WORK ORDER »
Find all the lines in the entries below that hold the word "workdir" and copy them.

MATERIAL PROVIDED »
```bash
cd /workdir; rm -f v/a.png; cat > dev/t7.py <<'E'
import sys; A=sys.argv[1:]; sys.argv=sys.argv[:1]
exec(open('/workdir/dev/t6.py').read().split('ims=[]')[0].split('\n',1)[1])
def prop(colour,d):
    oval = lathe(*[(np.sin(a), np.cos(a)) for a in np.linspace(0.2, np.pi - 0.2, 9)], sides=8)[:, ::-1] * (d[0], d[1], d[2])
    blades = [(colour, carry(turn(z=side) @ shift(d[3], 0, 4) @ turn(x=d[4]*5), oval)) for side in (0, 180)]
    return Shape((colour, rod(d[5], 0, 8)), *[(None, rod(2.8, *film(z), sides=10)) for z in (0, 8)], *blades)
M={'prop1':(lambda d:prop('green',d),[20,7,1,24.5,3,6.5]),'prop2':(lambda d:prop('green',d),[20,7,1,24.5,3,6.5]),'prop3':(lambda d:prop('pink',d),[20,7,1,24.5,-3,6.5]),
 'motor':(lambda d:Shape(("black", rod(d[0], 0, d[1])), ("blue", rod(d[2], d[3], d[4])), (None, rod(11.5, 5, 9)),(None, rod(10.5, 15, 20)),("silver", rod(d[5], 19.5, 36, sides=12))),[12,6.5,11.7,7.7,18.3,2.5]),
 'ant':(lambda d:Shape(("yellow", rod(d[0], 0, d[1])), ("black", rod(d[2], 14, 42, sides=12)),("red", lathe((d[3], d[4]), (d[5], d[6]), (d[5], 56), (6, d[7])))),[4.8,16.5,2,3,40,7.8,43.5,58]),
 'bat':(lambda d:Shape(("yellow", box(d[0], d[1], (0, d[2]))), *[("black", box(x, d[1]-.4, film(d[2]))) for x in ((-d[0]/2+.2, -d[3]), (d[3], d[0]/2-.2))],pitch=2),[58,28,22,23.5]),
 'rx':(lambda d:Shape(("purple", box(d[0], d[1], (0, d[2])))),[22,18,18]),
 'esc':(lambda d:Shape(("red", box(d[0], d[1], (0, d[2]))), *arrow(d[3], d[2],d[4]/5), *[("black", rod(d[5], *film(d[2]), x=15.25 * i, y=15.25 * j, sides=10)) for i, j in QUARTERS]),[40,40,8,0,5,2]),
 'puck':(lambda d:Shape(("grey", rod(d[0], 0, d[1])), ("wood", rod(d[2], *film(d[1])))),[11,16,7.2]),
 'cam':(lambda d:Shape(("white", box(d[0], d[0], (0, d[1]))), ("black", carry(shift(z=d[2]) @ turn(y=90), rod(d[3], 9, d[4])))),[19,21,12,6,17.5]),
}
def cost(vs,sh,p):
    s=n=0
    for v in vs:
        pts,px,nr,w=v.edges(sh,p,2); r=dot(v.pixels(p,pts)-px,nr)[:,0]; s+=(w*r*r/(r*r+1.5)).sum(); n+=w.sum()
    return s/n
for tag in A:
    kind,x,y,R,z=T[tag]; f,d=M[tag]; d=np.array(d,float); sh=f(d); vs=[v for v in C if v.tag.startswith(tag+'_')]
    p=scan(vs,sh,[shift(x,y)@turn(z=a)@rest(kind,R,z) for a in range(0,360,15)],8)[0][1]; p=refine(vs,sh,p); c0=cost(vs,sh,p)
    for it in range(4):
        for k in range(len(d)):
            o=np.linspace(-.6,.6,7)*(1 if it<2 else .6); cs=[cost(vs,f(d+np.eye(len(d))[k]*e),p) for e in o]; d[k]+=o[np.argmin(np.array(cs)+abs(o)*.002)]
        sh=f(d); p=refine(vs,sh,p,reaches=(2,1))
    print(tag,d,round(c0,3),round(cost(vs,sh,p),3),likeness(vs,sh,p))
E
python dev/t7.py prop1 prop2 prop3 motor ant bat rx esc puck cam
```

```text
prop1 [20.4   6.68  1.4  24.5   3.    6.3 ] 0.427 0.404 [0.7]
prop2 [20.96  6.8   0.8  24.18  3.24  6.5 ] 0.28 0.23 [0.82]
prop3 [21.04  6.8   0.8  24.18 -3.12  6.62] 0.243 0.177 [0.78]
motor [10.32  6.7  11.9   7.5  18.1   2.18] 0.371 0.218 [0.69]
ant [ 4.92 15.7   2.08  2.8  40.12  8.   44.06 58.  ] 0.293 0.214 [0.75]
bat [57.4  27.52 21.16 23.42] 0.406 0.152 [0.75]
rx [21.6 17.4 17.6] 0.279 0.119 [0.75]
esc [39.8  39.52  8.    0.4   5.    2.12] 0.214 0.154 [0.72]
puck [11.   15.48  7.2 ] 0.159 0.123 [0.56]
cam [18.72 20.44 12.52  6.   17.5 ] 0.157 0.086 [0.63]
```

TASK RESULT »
cd /workdir; rm -f v/a.png; cat > dev/t7.py <<'E'
exec(open('/workdir/dev/t6.py').read().split('ims=[]')[0].split('\n',1)[1])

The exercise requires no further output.